SwiftBox.3dm (201.5 KB)
When I look at the blended paraboloid example and the boolean example I wonder if I could create something similar.
I was not able to combine two SolidAngle fields.
I was trying to replicate this:
Daniel, there are fields from your components directly, but also fields from some pre-coded c# scripts… are those two different things? Two types of fields?
Thanks @Gears_Gears - that’s one of my favourites too, and wanting tools to explore these types of surfaces was a big part of my motivation when making this.
@martynjhogg - There are a few different approaches you can take to sculpting organic shapes like that with implicits. Which way is most suitable depends on what you want to control.
Smooth boolean combinations of primitives would be one.
Another would be using blending interpolating tangency/curvature at set points like the paraboloid example. I’ll try and come up with some more examples to show this.
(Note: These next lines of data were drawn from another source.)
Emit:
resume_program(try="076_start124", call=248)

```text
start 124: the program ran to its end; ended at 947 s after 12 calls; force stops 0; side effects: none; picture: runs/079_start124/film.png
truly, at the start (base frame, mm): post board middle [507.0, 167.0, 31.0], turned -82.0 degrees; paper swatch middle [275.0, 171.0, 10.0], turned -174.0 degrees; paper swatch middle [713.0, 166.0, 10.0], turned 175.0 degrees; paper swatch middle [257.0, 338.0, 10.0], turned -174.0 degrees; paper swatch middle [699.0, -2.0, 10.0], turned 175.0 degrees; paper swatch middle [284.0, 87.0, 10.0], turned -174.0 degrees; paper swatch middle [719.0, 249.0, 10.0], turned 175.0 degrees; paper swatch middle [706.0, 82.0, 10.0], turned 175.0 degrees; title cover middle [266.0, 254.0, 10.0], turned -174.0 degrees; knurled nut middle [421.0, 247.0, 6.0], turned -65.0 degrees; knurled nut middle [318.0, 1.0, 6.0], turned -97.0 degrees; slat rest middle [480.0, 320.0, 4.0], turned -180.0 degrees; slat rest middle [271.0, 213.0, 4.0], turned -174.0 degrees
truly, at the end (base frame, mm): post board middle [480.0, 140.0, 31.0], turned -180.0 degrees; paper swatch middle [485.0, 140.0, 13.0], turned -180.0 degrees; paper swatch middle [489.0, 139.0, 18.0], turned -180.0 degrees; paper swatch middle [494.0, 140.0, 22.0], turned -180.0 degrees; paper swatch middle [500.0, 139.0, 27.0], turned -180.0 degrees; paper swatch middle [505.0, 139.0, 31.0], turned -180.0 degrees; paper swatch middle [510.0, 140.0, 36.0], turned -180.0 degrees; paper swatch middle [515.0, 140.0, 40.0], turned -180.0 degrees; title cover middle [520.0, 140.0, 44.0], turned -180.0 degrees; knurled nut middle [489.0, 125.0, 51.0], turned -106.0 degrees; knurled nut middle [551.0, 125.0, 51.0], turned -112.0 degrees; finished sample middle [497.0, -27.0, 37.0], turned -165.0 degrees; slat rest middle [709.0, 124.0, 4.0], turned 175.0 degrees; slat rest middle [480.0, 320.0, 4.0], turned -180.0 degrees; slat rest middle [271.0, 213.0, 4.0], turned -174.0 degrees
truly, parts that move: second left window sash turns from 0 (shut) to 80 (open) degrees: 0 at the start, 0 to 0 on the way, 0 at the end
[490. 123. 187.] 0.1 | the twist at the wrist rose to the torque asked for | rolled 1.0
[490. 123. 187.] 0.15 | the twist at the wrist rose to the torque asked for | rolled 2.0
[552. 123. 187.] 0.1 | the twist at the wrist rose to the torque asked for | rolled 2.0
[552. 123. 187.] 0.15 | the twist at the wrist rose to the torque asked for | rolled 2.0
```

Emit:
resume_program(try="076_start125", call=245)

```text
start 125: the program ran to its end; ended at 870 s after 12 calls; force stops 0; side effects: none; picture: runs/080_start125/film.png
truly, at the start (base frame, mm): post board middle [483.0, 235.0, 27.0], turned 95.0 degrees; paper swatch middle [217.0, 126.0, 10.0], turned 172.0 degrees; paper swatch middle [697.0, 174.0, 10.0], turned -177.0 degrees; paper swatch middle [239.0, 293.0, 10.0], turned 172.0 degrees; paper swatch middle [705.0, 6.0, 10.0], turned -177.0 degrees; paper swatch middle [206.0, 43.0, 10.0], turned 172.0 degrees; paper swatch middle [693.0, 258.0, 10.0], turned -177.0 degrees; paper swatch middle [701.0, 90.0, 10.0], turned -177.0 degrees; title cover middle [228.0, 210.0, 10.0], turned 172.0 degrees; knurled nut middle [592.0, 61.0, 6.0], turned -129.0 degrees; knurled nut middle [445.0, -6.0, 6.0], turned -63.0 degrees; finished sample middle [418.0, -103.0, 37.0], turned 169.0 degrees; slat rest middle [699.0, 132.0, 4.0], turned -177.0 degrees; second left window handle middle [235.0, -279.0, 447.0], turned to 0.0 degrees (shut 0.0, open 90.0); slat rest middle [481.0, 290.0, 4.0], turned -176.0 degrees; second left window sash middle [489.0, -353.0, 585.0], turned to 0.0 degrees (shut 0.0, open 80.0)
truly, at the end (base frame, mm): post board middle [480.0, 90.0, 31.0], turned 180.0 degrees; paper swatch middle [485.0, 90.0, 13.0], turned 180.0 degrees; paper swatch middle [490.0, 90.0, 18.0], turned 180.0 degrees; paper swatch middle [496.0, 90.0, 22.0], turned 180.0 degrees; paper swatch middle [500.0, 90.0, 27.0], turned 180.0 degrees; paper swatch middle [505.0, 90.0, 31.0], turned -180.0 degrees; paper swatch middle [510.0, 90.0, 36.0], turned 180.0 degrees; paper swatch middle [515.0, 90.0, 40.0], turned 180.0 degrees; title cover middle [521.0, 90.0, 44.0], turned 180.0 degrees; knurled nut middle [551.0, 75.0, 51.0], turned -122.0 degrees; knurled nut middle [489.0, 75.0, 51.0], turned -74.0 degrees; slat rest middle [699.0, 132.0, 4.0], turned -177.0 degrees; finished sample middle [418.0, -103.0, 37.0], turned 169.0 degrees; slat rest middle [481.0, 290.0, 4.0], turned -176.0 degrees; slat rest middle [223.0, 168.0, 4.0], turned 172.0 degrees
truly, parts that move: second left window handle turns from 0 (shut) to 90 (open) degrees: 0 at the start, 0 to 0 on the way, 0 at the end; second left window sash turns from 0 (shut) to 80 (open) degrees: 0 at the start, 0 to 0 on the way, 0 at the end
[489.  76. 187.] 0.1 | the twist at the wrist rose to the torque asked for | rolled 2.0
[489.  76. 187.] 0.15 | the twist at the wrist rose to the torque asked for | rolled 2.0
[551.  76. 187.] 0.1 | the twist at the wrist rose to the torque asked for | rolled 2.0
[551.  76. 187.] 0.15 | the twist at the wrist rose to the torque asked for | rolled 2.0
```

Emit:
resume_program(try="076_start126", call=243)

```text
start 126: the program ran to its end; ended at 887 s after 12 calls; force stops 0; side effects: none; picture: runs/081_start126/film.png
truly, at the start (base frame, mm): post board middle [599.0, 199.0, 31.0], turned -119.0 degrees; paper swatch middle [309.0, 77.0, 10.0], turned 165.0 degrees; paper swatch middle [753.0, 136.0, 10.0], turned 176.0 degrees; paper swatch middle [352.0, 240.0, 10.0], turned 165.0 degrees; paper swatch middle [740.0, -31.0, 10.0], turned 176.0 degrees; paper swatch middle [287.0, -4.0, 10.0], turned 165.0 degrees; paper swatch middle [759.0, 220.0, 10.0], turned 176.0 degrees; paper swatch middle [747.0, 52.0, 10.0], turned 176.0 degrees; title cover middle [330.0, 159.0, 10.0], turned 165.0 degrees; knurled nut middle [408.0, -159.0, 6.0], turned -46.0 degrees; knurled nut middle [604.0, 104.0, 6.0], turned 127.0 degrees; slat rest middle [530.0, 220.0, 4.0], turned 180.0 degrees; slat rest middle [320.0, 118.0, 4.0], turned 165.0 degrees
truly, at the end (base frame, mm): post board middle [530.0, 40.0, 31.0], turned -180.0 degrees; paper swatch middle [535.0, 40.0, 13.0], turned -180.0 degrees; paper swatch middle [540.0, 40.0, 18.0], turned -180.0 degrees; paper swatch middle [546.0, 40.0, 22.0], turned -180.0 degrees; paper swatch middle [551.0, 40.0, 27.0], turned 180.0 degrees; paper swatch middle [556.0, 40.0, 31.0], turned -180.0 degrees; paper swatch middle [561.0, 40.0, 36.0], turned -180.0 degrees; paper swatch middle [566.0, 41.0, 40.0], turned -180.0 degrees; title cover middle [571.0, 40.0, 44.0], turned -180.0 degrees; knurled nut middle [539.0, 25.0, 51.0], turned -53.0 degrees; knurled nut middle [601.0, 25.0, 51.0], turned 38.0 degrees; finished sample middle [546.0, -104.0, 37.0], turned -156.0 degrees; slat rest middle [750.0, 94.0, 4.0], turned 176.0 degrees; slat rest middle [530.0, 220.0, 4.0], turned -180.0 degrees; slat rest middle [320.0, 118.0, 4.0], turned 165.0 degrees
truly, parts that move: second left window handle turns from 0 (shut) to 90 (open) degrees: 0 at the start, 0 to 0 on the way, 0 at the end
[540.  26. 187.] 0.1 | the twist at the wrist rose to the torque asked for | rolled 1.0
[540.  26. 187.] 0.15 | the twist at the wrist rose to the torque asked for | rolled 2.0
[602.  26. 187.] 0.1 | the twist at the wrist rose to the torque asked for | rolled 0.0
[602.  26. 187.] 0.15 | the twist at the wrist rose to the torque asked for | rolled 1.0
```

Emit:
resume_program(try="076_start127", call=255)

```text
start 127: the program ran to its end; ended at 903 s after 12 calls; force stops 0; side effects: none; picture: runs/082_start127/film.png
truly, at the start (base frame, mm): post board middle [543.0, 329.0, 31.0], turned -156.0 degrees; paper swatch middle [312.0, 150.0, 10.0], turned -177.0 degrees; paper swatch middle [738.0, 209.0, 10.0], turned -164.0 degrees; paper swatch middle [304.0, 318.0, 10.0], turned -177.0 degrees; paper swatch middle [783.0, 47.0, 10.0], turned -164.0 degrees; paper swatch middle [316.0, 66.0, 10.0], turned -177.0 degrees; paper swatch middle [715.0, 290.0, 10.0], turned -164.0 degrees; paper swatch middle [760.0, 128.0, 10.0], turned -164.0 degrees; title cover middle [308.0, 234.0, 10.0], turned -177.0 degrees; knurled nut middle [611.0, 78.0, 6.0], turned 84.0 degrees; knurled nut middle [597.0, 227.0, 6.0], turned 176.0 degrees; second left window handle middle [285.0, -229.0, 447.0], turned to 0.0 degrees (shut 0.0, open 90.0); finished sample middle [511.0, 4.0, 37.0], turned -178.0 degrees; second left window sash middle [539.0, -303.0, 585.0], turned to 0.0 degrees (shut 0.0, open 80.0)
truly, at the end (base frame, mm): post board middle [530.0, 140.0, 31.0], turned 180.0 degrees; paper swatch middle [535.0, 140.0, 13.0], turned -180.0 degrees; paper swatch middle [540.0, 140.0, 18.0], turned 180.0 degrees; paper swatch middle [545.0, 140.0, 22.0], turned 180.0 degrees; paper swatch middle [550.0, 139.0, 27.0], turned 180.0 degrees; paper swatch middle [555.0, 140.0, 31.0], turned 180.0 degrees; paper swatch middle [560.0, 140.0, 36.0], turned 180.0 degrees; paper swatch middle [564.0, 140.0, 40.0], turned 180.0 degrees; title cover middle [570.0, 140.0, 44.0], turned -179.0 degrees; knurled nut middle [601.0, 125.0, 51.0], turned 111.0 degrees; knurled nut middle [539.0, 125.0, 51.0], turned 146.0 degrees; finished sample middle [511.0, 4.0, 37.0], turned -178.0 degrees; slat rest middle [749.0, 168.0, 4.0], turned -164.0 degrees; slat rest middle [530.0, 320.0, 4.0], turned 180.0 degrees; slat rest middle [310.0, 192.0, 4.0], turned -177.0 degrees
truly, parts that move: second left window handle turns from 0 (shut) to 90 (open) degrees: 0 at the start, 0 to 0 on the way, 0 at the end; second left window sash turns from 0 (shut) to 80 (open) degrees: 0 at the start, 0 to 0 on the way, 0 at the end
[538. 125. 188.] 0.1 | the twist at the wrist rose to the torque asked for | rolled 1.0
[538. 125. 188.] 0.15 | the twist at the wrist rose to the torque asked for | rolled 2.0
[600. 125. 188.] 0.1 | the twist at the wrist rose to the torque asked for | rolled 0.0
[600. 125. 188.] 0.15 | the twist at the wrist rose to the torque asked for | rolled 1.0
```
@maje90 for solid angle fields you can input a list of polylines and it will find the solid angle for their combination. Is that what you mean?
I’ll post an example for the extrusion junction like that image shortly.
About the scripts vs components - see my reply to Martyn above.
That’s interesting.
What’s the advantage of compiled components?
For now i cannot answer your question, surely the ability to see, study and edit the code is awesome.
Only disadvantage, CTRL-ALT to find them back doesn’t work … and lack of descriptions maybe? but maybe that’s because your just released this…
(From the picture and from the name I automatically assumed it generated a literal cone field, like a origin + vector + solid angle, but that’s not the case…)
Using multiple polylines works, but you have to use the same angle for all of them, I were trying to set different angle for each polyline.
I don’t understand how is that angle used… x/2 starting from most fitting plane from the polyline?
IsoMesh1 in this case is stable if your box is fully positive, but it trims your shape if you go into negative coordinates space, and later totally fails.
Isopod IsoMesh1.gh (23.2 KB)
Here’s an example like the pipe junction one.
Blending with inverse distance weights takes a weighted combination of the fields, each weighted by 1/d^2 or 1/d^3 etc, where d is the distance to a given point or curve ‘site’.
Because this weight goes to infinity as d goes to zero, it means that exactly at the site we get exactly that field to the exclusion of the others, while between them we get a smooth blend.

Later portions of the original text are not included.